Little is known about GB diffusion mechanisms at intermediate temperatures, at which the GB structure is not liquid-like but rather retains a significant degree of structural order. It is presently unknown if the concepts of dynamic heterogeneity and dynamic facilitation developed for disordered systems can be applied to such boundaries. If they can, the length and time scales involved in the heterogeneous dynamics remain unexplored. It should also be noted that the intermediate temperatures are more relevant to the service conditions of many technological materials than the two limiting cases mentioned above.
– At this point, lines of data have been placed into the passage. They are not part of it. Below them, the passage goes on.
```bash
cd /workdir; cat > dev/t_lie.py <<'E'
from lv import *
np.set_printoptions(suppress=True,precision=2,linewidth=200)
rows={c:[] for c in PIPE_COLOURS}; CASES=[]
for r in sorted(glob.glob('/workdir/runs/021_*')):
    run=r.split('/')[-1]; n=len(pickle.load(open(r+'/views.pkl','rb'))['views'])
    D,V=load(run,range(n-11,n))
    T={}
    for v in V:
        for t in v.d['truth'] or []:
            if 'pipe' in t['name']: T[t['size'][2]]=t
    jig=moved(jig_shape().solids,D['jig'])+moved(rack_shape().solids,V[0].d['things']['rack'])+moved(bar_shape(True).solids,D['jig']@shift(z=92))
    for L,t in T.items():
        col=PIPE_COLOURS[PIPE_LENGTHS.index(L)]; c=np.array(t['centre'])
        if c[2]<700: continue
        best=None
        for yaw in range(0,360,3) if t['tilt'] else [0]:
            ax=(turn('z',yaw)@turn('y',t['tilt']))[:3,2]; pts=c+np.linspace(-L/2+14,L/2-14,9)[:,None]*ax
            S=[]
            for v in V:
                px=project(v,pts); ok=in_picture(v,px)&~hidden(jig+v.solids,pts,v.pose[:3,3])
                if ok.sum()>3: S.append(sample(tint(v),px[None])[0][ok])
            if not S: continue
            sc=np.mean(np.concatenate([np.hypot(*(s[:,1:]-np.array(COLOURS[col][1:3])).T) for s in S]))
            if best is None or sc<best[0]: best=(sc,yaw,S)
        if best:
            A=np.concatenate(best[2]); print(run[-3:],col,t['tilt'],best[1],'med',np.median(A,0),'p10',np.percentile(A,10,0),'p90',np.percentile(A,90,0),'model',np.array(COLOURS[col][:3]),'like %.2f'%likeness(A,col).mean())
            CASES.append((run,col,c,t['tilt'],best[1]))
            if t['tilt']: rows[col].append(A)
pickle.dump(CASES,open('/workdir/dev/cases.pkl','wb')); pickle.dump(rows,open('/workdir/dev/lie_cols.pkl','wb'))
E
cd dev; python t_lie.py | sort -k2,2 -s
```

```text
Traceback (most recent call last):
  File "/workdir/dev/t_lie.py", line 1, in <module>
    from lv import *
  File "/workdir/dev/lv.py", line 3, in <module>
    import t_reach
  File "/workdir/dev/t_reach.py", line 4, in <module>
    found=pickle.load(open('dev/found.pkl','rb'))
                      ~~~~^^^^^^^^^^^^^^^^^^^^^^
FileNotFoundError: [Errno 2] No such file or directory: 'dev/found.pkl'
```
This work aims to fill this knowledge gap by studying the diffusion mechanisms in metallic GBs at intermediate temperatures. A surprising outcome of the study is the observation of a strongly intermittent diffusion behavior and its system-size dependence unseen in previous work. We show that both effects originate from an intermittent, avalanche-type generation of point defects causing spontaneous bursts of GB diffusivity. We carefully characterize the length and time scales of the avalanches and show that they fully explain the observed intermittent diffusion behavior and its size dependence. We discuss possible implications of our findings for the computer modeling of GB diffusion and for atomic transport in nano-scale systems.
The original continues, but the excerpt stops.